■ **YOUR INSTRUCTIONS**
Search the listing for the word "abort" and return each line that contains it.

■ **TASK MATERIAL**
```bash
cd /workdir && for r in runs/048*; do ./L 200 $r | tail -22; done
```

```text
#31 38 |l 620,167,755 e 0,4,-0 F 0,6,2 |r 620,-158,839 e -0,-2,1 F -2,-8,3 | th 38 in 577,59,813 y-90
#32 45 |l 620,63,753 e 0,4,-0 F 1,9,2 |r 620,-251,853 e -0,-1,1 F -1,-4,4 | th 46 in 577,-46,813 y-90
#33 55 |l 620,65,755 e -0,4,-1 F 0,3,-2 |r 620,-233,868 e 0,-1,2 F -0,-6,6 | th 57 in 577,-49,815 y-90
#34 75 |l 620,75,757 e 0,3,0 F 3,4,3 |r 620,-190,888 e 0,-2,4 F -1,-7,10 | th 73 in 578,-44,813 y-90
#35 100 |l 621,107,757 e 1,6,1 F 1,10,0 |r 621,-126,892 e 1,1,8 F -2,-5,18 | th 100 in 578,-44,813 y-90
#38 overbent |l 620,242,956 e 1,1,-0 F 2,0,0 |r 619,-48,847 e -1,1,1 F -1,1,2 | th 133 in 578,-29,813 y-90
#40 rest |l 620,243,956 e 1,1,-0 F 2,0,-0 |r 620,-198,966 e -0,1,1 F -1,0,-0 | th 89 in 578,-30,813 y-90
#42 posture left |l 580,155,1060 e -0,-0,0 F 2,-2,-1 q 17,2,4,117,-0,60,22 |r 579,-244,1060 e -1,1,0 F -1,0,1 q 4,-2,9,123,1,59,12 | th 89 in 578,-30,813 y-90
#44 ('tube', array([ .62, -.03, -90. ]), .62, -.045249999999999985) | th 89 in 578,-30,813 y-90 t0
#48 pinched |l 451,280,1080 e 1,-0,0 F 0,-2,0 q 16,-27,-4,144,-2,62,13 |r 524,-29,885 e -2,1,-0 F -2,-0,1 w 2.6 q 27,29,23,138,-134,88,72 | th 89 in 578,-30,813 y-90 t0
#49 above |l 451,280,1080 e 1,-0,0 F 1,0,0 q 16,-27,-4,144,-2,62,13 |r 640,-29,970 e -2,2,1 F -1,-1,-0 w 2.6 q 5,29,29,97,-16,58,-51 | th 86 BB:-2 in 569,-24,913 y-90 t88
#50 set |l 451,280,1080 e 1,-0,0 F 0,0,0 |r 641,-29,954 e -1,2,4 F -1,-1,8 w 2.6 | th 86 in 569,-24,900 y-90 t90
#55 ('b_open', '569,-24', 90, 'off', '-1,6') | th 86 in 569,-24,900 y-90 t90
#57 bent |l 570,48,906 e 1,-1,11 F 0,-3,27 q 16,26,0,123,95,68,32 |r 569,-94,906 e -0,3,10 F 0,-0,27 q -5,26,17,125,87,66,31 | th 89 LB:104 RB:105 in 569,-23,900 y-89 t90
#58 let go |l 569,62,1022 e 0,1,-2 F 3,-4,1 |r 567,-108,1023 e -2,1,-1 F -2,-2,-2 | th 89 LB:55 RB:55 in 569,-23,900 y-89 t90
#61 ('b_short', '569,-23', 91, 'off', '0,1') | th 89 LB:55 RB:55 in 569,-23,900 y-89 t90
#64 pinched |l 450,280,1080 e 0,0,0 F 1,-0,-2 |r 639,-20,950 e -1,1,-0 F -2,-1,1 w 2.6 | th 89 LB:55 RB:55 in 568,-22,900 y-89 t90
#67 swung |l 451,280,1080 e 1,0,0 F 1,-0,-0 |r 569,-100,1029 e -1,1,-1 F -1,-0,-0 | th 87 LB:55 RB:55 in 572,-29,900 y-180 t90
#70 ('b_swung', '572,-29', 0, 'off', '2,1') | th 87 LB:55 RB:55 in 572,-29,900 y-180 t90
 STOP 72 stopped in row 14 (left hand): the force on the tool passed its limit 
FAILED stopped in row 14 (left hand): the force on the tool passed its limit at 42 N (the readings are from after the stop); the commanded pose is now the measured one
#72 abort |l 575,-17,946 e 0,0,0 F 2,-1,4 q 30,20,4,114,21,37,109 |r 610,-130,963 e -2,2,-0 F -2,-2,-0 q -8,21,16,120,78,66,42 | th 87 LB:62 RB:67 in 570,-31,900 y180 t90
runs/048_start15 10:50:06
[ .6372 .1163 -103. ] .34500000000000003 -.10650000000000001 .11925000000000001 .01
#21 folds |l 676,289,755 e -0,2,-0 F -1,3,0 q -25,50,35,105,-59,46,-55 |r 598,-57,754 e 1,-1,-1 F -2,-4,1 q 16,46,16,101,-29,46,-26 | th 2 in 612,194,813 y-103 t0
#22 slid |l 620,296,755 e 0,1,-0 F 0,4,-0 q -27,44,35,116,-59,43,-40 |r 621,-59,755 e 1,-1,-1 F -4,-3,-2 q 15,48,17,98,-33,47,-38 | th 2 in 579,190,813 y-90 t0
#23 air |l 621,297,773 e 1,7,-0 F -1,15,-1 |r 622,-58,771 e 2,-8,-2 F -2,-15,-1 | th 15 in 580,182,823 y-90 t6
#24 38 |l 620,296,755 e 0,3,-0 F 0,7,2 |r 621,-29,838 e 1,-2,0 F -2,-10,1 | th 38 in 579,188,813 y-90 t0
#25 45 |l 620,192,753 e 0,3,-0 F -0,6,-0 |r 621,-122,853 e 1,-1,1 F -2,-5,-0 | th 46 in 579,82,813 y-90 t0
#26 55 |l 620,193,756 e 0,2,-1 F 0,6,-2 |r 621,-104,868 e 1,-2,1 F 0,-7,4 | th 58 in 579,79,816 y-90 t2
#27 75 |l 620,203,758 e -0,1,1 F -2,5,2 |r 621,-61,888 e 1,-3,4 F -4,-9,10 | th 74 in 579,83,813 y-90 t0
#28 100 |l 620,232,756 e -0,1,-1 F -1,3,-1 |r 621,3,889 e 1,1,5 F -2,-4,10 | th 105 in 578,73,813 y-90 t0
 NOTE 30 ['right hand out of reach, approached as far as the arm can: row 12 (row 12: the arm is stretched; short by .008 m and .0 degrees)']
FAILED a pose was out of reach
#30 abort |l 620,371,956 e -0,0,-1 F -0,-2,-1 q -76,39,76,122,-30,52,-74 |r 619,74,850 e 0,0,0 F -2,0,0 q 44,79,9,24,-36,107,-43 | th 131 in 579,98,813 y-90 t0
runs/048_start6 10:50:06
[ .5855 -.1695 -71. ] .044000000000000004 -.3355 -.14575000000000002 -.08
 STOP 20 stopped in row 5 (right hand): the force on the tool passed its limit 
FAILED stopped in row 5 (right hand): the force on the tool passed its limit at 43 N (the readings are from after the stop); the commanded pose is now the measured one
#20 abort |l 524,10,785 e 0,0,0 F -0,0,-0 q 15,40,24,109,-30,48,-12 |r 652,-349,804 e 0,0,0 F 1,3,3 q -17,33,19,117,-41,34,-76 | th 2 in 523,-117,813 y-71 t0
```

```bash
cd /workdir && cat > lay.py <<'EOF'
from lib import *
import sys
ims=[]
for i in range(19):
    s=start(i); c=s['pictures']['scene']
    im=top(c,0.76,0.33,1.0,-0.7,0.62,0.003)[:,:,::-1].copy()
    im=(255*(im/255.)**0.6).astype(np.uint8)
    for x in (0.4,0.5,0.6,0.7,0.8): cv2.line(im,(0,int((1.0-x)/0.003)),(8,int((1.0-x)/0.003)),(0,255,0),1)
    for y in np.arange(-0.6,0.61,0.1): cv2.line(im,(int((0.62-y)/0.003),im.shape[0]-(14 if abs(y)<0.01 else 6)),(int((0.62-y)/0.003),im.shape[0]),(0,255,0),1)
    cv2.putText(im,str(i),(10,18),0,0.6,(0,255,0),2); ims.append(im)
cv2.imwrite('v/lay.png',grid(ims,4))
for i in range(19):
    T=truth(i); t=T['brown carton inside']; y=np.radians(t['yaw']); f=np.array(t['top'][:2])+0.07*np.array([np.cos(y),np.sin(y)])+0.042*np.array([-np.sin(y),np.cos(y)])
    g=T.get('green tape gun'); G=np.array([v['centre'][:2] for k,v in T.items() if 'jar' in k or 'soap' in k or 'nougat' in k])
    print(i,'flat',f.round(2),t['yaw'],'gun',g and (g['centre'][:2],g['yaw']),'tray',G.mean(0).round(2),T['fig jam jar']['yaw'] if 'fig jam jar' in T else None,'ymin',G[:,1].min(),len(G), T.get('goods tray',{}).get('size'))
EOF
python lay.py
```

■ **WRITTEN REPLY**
#72 abort |l 575,-17,946 e 0,0,0 F 2,-1,4 q 30,20,4,114,21,37,109 |r 610,-130,963 e -2,2,-0 F -2,-2,-0 q -8,21,16,120,78,66,42 | th 87 LB:62 RB:67 in 570,-31,900 y180 t90
#30 abort |l 620,371,956 e -0,0,-1 F -0,-2,-1 q -76,39,76,122,-30,52,-74 |r 619,74,850 e 0,0,0 F -2,0,0 q 44,79,9,24,-36,107,-43 | th 131 in 579,98,813 y-90 t0
#20 abort |l 524,10,785 e 0,0,0 F -0,0,-0 q 15,40,24,109,-30,48,-12 |r 652,-349,804 e 0,0,0 F 1,3,3 q -17,33,19,117,-41,34,-76 | th 2 in 523,-117,813 y-71 t0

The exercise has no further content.